Voltada para fãs de lore e construção de mundos, a obra se destaca por sua abordagem quase histórica. Entre as 10 sagas de Dragon Ball feitas por fãs, é uma das mais apreciadas por quem busca compreensão profunda do universo.


9. Dragon Ball Absalon — fanfic em forma de animação

9. Dragon Ball Absalon — fanfic em forma de animação

Dragon Ball Absalon é um caso raro: uma fanfic animada. Criada por Mellavelli, a saga apresenta um futuro pós-apocalíptico com trilha sonora original e atmosfera sombria.

Apesar das limitações técnicas, Absalon conquistou respeito pela ousadia e sucesso no YouTube.

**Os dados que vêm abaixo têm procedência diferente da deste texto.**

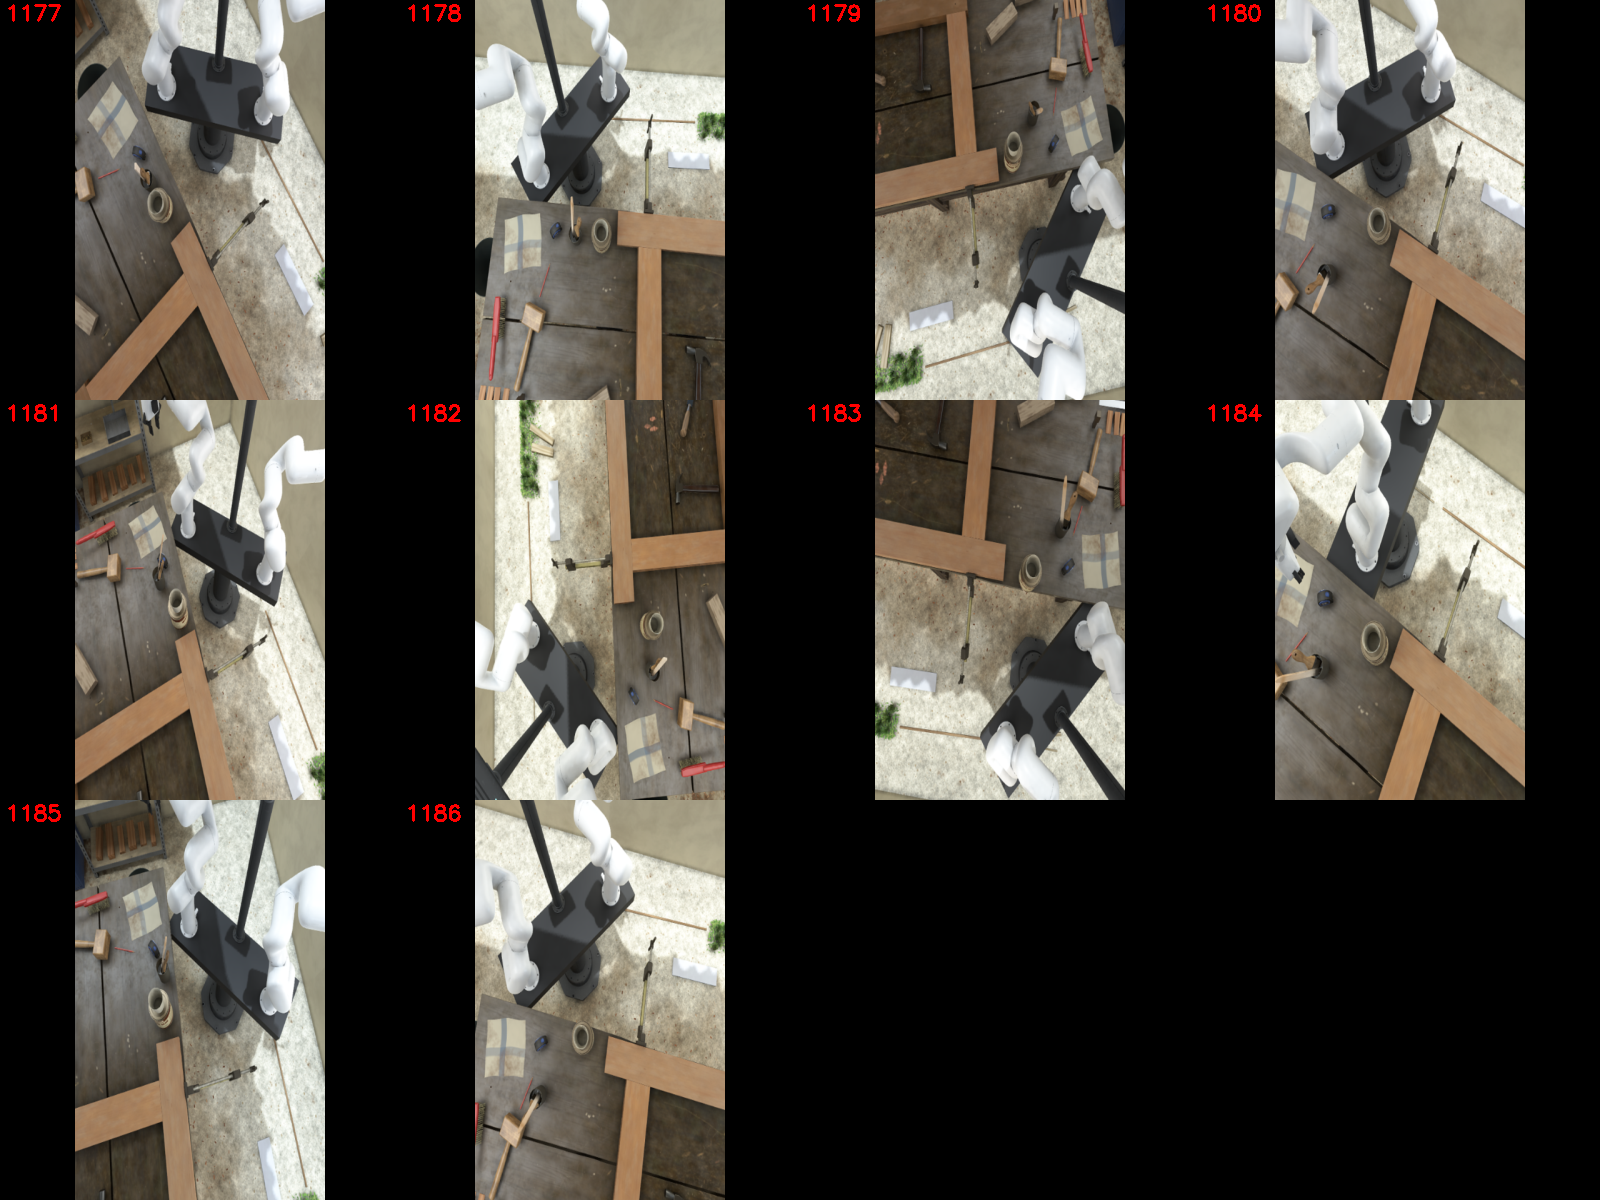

Dentro das 10 sagas de Dragon Ball feitas por fãs, ela representa o ápice do esforço audiovisual independente.


10. Dragon Ball Z Elsewhere — possibilidades infinitas

10. Dragon Ball Z Elsewhere — possibilidades infinitas

Para finalizar nossa lista, vamos falar de Dragon Ball Z Elsewhere que funciona como uma antologia de universos alternativos. Cada história explora um cenário diferente, sem compromisso com uma narrativa contínua.

Embora menos impactante que outras sagas, Elsewhere mostra como Dragon Ball pode ser reinterpretado de inúmeras formas. É um encerramento coerente para a lista das 10 sagas de Dragon Ball feitas por fãs.

Menção honrosa: Legend: A Dragon Ball Tale

Menção honrosa: Legend: A Dragon Ball Tale

Legend: A Dragon Ball Tale é uma das produções fanmade mais respeitadas quando o assunto é fidelidade estética e narrativa ao espírito de Akira Toriyama. Trata-se de um curta-metragem animado independente que aposta menos em exageros de poder e mais em atmosfera, simbolismo e emoção. Desde o primeiro frame, fica claro o cuidado extremo com enquadramentos, trilha sonora e ritmo, remetendo diretamente à fase clássica de Dragon Ball Z, especialmente aos momentos mais contemplativos da obra.

A narrativa é simples, quase minimalista, mas extremamente eficiente. Em vez de tentar expandir o universo com múltiplas transformações ou conceitos cósmicos, Legend trabalha a ideia de legado, sacrifício e esperança — temas centrais de Dragon Ball desde seus primórdios. O curta não depende de longos diálogos ou explicações expositivas; ele confia na força visual e na bagagem emocional que o público já carrega com a franquia, algo raro até mesmo em produções oficiais.

É uma menção honrosa que reforça a autoridade do fandom como guardião criativo de Dragon Ball.


Conclusão

As 10 sagas de Dragon Ball feitas por fãs provam que o legado de Akira Toriyama vai além do material oficial. São obras criadas com respeito, estudo e paixão pelo fandom — algumas delas, inclusive, ajudaram a moldar o futuro canônico da franquia.

Dragon Ball é eterno porque sua comunidade nunca deixou a chama se apagar.